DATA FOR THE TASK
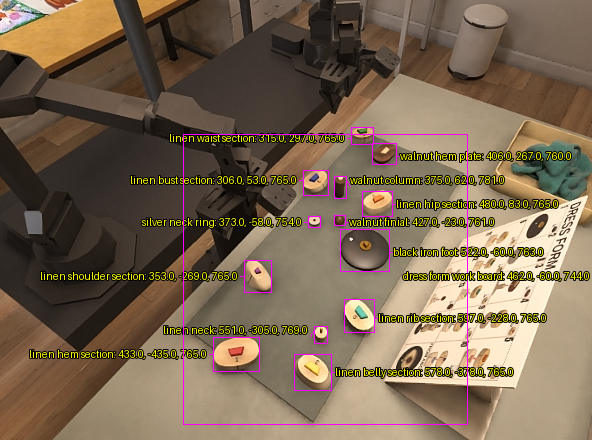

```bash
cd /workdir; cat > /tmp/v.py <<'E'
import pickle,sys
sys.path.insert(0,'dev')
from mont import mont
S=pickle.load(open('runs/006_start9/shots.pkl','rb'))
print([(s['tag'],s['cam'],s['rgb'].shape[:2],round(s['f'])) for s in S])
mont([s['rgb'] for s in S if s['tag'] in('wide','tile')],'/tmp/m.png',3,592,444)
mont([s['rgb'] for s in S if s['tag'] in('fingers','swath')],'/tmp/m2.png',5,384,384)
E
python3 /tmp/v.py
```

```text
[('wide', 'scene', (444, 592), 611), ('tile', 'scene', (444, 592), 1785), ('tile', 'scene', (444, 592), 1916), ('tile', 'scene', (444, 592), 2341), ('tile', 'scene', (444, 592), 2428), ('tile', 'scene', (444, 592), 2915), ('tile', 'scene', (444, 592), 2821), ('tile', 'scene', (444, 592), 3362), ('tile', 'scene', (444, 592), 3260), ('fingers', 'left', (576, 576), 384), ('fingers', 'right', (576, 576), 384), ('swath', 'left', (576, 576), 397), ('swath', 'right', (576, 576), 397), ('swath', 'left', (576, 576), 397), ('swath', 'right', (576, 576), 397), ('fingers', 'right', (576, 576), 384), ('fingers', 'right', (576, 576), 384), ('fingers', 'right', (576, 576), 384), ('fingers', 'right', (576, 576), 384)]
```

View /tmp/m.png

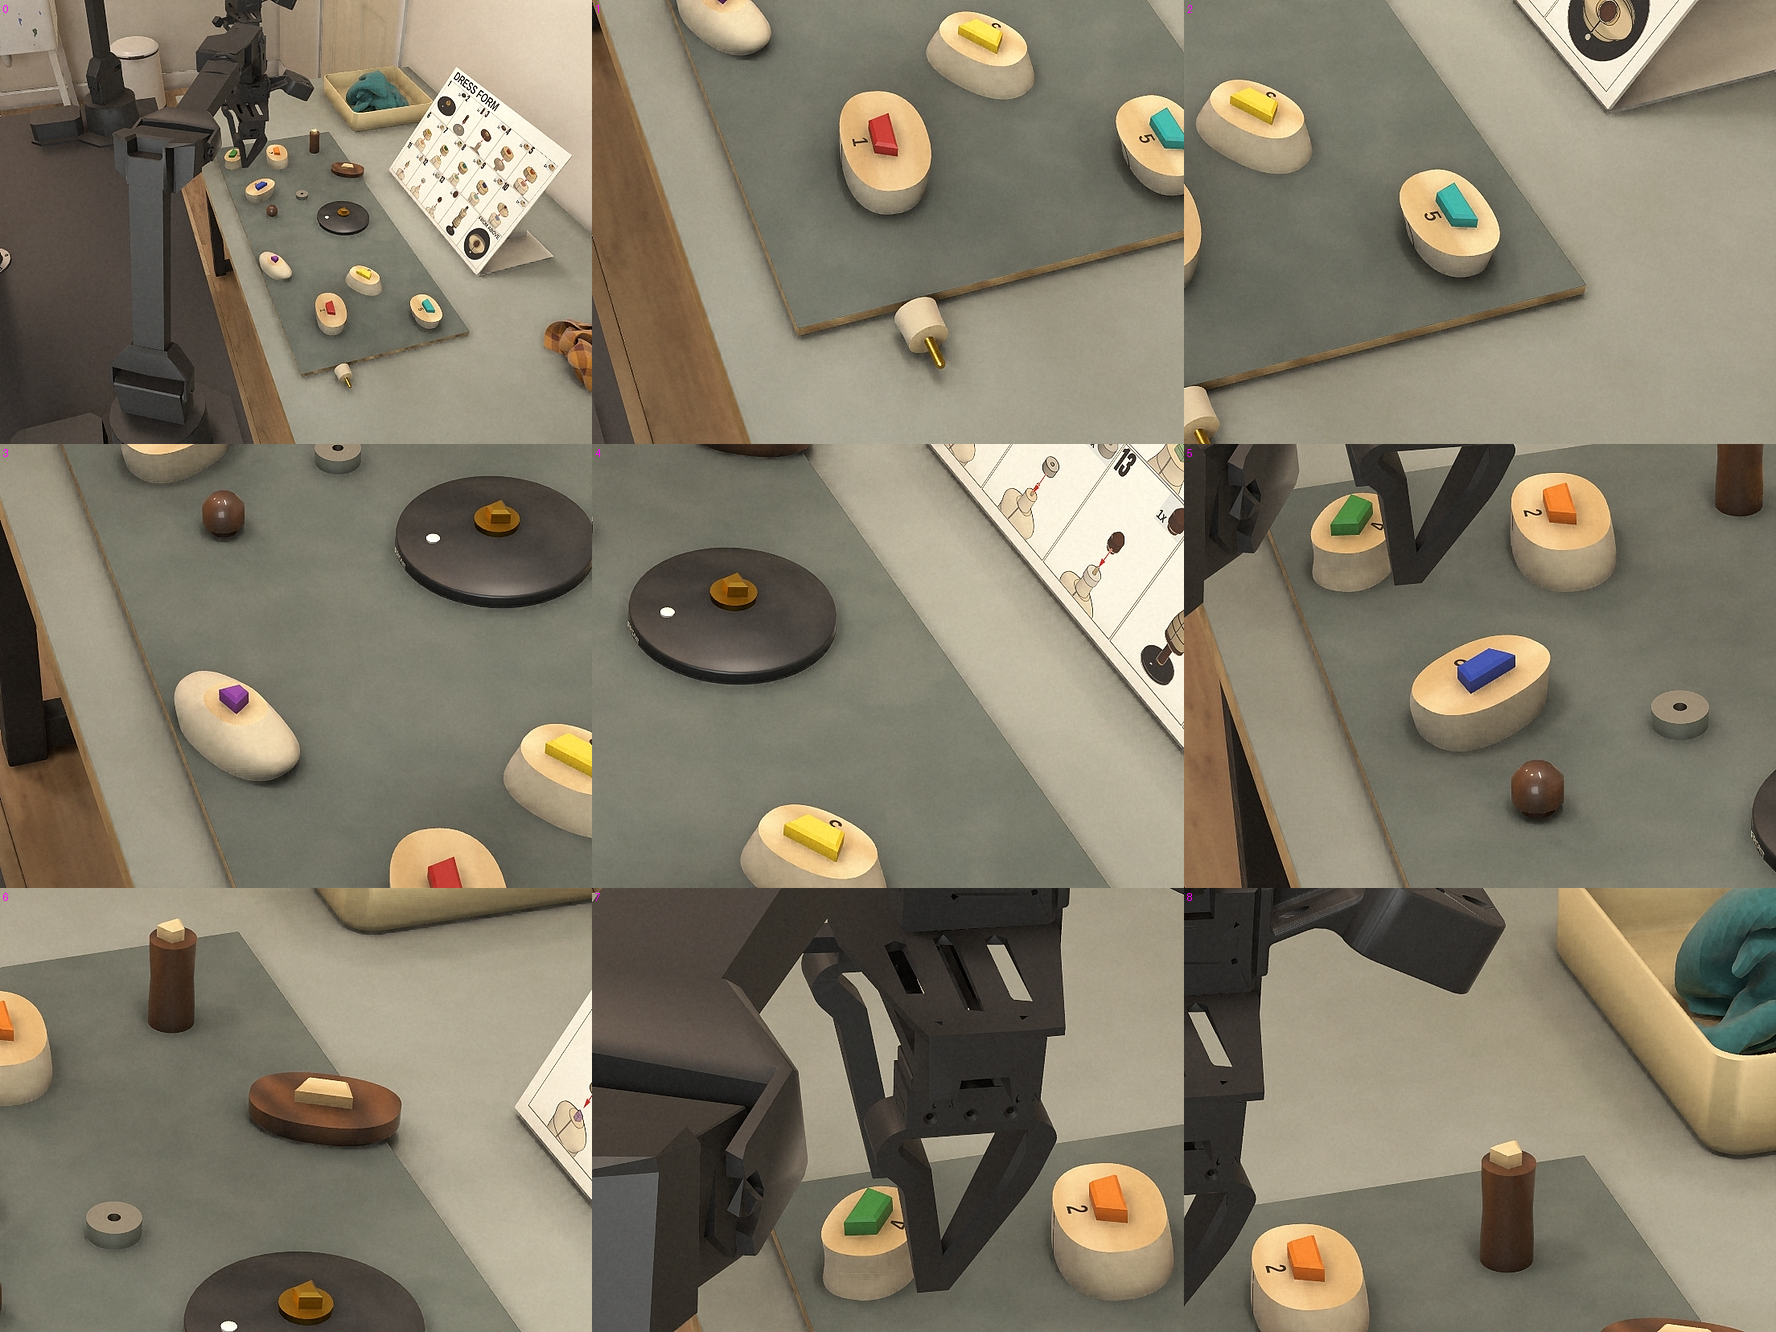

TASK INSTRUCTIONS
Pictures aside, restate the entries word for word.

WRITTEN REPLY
```bash
cd /workdir; cat > /tmp/v.py <<'E'
import pickle,sys
sys.path.insert(0,'dev')
from mont import mont
S=pickle.load(open('runs/006_start9/shots.pkl','rb'))
print([(s['tag'],s['cam'],s['rgb'].shape[:2],round(s['f'])) for s in S])
mont([s['rgb'] for s in S if s['tag'] in('wide','tile')],'/tmp/m.png',3,592,444)
mont([s['rgb'] for s in S if s['tag'] in('fingers','swath')],'/tmp/m2.png',5,384,384)
E
python3 /tmp/v.py
```

```text
[('wide', 'scene', (444, 592), 611), ('tile', 'scene', (444, 592), 1785), ('tile', 'scene', (444, 592), 1916), ('tile', 'scene', (444, 592), 2341), ('tile', 'scene', (444, 592), 2428), ('tile', 'scene', (444, 592), 2915), ('tile', 'scene', (444, 592), 2821), ('tile', 'scene', (444, 592), 3362), ('tile', 'scene', (444, 592), 3260), ('fingers', 'left', (576, 576), 384), ('fingers', 'right', (576, 576), 384), ('swath', 'left', (576, 576), 397), ('swath', 'right', (576, 576), 397), ('swath', 'left', (576, 576), 397), ('swath', 'right', (576, 576), 397), ('fingers', 'right', (576, 576), 384), ('fingers', 'right', (576, 576), 384), ('fingers', 'right', (576, 576), 384), ('fingers', 'right', (576, 576), 384)]
```

View /tmp/m.png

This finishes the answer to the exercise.